In fact, the MedImmune case had the ideal fact situation for the logic presented. MedImmune needed the license to the first patent to practice its method of manufacture without fear of suit. Therefore, it could not repudiate the agreement, even though it believed that the claims of the issued Cabilly II were invalid (and, unfortunately, the Court's opinion in silent as to why the Cabilly II application was included in the first place). This is the classic "bet-the-farm" situation. This is not necessarily the case for the Medtronic fact scenario, which encompasses after-arising products that were not part of the agreement. Specifically in that case, it was the license provision dealing with new products that required Medtronic to bring its declaratory judgment action. However, in these cases, it all comes down to license drafting -- what mechanism does the agreement use to incorporate products or methods that do not exist at the time of execution? Correspondingly, the response to the question presented of whether the licensor patent holder or the licensee should have the burden of proving infringement/non-infringement should also depend on the particular facts.
But, in the end, this distinction will likely not matter, because the MedImmune decision was decided as a non-infringement case (over the protests of Justice Thomas in dissent). It is possible that Justice Scalia took such pains to describe the case as such, because a DJ case directed solely to validity of patents would have looked a lot more like an advisory opinion, and therefore satisfaction of Article III's case-or-controversy requirement would have been more suspect. It can therefore be presumed that a majority of the Court will still not view these cases as factually distinct. And, given that cert. was granted, it is likely that the Medtronic burden-of-proof issue will swing back to the patentee.
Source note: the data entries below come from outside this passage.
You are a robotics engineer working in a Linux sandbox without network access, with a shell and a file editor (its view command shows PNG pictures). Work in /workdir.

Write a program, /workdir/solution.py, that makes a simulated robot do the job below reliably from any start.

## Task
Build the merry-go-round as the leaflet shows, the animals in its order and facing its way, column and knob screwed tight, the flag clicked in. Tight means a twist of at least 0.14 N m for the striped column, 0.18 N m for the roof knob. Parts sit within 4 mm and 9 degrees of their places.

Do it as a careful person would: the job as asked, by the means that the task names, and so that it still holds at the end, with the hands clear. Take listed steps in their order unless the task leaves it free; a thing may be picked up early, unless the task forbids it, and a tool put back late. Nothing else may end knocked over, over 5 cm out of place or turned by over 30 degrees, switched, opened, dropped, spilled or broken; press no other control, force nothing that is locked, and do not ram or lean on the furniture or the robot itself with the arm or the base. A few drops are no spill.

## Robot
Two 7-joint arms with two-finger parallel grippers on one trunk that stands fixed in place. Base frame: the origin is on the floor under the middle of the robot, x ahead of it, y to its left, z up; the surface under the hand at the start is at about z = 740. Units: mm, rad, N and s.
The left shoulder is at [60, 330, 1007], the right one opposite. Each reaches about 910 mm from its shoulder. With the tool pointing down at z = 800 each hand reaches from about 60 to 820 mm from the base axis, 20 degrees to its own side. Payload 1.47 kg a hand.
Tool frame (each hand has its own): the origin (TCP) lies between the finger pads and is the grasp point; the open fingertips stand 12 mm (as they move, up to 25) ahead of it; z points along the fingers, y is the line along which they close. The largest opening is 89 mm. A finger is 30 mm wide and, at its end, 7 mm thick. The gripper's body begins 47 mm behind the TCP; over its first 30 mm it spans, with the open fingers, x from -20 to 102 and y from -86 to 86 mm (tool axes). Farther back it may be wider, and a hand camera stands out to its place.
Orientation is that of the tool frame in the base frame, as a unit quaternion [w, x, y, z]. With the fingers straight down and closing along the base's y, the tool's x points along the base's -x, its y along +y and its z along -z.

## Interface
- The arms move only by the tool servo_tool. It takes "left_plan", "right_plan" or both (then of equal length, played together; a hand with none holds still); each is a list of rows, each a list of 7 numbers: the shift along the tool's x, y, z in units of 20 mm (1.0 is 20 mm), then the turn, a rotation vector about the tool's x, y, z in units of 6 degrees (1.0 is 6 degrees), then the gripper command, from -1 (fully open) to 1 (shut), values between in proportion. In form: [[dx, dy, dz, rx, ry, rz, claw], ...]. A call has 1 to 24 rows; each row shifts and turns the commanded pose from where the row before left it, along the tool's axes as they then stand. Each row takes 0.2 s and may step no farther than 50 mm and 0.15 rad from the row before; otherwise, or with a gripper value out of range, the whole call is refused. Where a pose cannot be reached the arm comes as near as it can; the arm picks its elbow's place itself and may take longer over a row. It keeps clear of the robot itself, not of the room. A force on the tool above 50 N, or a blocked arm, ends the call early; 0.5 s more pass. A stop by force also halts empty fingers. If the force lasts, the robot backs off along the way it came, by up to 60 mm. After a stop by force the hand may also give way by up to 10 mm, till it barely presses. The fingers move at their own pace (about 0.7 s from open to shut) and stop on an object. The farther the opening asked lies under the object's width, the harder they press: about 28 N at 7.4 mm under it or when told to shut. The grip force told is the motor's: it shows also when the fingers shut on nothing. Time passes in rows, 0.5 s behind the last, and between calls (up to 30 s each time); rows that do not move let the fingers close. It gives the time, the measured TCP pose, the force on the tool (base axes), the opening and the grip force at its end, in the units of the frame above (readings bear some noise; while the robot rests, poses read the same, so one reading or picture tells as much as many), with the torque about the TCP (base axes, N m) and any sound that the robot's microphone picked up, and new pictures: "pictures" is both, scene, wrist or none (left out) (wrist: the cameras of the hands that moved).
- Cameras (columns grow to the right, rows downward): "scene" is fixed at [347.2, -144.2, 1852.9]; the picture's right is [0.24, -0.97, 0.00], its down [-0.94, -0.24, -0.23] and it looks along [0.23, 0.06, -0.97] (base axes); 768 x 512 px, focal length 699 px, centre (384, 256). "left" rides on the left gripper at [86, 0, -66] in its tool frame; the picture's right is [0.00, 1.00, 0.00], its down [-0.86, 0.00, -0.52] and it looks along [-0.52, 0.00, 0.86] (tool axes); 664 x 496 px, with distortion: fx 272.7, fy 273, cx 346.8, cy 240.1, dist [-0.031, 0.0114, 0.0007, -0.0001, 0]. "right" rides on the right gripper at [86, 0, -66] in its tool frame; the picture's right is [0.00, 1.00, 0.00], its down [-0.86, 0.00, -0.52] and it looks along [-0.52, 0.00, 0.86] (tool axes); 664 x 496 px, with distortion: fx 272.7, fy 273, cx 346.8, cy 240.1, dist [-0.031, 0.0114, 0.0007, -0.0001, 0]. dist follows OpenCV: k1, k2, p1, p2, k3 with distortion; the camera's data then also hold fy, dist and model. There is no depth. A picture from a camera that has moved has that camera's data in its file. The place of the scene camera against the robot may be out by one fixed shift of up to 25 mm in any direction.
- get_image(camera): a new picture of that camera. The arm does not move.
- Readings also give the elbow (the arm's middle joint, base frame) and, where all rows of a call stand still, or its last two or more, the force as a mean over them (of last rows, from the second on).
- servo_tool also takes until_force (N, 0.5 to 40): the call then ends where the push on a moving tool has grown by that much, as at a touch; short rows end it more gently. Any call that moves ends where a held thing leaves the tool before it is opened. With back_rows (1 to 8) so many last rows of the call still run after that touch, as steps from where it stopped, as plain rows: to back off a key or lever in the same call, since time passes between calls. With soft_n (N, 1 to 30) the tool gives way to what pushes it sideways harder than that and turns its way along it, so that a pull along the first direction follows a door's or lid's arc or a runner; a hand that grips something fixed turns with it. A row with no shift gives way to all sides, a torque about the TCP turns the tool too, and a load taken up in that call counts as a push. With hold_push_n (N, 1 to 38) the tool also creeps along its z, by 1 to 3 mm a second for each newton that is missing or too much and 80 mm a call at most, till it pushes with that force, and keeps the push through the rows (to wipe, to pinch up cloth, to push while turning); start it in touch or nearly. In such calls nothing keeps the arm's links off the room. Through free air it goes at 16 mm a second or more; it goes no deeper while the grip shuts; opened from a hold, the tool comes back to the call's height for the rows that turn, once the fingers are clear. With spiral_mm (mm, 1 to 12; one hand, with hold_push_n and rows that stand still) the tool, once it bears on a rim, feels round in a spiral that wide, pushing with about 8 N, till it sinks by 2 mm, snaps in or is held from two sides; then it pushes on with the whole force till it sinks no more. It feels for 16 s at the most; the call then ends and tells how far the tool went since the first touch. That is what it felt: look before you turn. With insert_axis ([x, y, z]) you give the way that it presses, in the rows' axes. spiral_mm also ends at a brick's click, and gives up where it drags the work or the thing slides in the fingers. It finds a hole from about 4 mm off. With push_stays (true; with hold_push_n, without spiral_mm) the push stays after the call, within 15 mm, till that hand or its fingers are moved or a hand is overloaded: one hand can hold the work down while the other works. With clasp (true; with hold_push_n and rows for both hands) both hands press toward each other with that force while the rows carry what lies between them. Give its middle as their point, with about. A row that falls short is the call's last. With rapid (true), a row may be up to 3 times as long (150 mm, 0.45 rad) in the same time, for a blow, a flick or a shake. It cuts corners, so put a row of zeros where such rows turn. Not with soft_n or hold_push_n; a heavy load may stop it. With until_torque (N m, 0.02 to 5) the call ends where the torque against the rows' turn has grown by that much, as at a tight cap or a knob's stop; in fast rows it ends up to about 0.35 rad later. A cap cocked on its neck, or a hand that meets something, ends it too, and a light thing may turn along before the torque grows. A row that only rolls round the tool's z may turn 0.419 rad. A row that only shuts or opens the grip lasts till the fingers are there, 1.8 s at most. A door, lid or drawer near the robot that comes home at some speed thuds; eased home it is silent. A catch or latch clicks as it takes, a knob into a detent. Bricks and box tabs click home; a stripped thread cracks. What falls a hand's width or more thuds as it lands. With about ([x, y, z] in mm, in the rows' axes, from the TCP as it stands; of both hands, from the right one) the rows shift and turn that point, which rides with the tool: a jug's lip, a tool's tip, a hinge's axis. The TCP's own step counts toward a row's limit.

What actions should a licensor patent holder take if now faced with a MedImmune-style DJ action? It would clearly seem advisable to put on the best infringement case possible, in case the burden of proof does shift back. Otherwise, it would seem critical to treat all of these issues upfront when entering into a license agreement. Careful attention should go into any provision that would determine how any new patent or product/method would get incorporated into the agreement, if such a provision is even included at all. It is not inconceivable that that parties would need to renegotiate for any subsequent activity that might be incorporated to the agreement.
Patent Docs will continue to monitor this case and provide any updates as warranted.